O problema não era não saber me expressar, nem oratória. O problema no comentário era que eu ignorava o propósito que me conectava ao autor, que passou a ser a identificação com os relatos e não mais a necessidade de antídoto para o caos, e na vida (ou caos), era porque o meu propósito não podia ser comunicado sob pena de retaliação. Eu não me expressei mal por deficiência cognitiva ou de método linguístico, mas por bloqueio psicológico, ora, ora!
 Os dois propósitos estavam inconscientes, e é exatamente o ponto do capítulo no livro, que inclui enfrentar o problema e procurar enxergar o dragão, ou deixar que ele cresça até tomar conta de todo espaço. 

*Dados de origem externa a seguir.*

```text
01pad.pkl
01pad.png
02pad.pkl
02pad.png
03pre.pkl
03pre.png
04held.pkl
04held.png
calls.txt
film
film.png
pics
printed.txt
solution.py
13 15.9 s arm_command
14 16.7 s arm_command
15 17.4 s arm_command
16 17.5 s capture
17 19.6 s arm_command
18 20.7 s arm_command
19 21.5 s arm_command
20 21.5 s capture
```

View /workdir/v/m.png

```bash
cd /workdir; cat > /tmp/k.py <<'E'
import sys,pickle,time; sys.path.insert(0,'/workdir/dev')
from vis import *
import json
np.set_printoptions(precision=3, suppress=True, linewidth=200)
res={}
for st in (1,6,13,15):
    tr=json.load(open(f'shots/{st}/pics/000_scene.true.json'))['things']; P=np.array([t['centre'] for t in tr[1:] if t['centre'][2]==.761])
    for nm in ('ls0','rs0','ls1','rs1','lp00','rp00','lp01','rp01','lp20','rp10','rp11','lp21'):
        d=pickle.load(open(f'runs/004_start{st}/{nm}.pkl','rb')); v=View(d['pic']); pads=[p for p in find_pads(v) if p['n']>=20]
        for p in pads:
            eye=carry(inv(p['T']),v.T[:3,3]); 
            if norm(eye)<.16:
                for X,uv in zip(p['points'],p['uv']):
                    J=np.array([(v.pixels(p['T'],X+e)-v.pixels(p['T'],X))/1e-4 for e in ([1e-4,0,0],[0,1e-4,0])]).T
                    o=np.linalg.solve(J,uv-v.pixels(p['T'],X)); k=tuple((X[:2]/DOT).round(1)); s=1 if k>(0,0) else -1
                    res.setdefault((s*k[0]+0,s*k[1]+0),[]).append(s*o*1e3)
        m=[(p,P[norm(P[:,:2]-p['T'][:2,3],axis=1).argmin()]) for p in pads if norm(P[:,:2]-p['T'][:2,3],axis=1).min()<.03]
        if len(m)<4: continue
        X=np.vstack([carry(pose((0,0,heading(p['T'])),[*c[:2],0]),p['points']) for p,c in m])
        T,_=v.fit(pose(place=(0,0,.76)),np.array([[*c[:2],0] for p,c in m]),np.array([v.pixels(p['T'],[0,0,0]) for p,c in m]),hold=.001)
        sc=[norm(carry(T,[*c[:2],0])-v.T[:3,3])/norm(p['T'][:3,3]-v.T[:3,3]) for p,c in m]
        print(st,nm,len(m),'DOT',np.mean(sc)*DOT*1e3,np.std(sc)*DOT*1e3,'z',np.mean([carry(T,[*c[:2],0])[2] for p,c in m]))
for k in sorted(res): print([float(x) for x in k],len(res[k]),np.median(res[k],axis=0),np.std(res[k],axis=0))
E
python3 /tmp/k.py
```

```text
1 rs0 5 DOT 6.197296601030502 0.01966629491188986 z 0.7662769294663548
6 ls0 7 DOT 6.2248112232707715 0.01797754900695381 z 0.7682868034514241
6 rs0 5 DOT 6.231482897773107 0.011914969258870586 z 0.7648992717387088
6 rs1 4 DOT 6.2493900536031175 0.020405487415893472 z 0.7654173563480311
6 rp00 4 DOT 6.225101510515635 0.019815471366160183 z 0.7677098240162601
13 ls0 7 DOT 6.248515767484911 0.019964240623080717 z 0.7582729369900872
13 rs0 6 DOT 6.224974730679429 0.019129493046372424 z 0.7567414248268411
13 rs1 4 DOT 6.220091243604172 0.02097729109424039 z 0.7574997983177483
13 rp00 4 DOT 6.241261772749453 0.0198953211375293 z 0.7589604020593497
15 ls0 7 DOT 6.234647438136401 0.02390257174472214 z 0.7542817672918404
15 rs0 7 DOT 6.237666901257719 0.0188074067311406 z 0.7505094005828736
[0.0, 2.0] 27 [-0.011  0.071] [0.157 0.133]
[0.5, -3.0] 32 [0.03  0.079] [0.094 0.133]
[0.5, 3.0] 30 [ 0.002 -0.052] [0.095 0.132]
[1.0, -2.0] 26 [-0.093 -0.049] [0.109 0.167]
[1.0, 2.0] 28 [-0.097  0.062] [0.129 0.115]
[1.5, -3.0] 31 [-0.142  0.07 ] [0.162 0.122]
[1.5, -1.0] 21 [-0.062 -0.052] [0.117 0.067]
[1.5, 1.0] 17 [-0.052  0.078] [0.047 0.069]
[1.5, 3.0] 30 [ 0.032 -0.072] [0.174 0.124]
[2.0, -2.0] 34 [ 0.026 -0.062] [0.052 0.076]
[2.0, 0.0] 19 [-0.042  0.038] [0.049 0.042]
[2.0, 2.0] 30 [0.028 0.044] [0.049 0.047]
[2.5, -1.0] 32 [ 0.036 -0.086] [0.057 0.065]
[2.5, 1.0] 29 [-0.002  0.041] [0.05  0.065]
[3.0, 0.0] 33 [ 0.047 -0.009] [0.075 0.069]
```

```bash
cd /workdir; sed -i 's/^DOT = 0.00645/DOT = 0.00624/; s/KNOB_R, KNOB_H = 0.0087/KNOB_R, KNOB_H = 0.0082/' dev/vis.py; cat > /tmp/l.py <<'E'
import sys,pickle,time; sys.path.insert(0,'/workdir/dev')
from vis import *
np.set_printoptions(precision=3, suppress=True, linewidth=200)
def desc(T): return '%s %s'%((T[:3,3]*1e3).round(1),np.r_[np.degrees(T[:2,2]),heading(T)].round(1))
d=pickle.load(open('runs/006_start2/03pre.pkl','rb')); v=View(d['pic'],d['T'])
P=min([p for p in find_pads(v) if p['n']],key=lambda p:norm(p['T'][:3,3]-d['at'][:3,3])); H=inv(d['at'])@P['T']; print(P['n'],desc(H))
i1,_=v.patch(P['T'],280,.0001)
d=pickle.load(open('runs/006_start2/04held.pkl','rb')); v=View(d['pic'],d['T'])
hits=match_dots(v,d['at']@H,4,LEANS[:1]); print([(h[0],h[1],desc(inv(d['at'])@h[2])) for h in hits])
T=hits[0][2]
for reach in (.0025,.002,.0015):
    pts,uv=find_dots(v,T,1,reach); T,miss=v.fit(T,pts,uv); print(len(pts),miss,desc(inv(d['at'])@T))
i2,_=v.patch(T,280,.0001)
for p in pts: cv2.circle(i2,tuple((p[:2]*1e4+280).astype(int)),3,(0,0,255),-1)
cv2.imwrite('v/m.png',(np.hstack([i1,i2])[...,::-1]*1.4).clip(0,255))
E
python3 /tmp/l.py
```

Fiz minha lição de casa. Eu não teria avançado até o capítulo 10 dos podcasts sem aprender nada! Um grande professor falando sobre outro teria que deixar frutos. É uma pena que tudo tenha ocorrido de uma forma tão estranha, mas também foi um excelente aprendizado. Não fosse isso eu estaria até agora sem entender nada. Talvez em breve eu decida ouvir os dois episódios restantes da série. Por ora, termino com boas citações que Peterson já tinha deixado de lição, se eu tivesse lido ao invés de aceitar passivamente somente os spoilers alheios:



A psique (a alma) e o mundo, nos níveis mais elevados da existência humana, são ambos organizados com a linguagem através da comunicação. As coisas não são como parecem quando o resultado não foi nem intencional nem desejado. O Ser não foi classificado nas categorias apropriadas quando não está se comportando adequadamente. Quando algo sai errado, até a percepção deve ser questionada, assim como a avaliação, o pensamento e a ação.

“Tenha cuidado com o que diz a si mesmo e aos outros sobre o que fez, o que está fazendo e aonde está indo. Busque as palavras corretas. Organize-as em sentenças corretas e essas sentenças, em parágrafos corretos. O passado pode ser redimido quando reduzido à sua essência através de uma linguagem precisa”.

“Diga o que quer dizer para que possa descobrir o que quer dizer. Aja de acordo com o que diz para que possa descobrir o que acontece. E então preste atenção. Perceba seus erros. Articule-os. Esforce-se para corrigi-los. É assim que você descobre o significado de sua vida. Isso irá protegê-lo da tragédia de sua vida. Como poderia ser diferente?”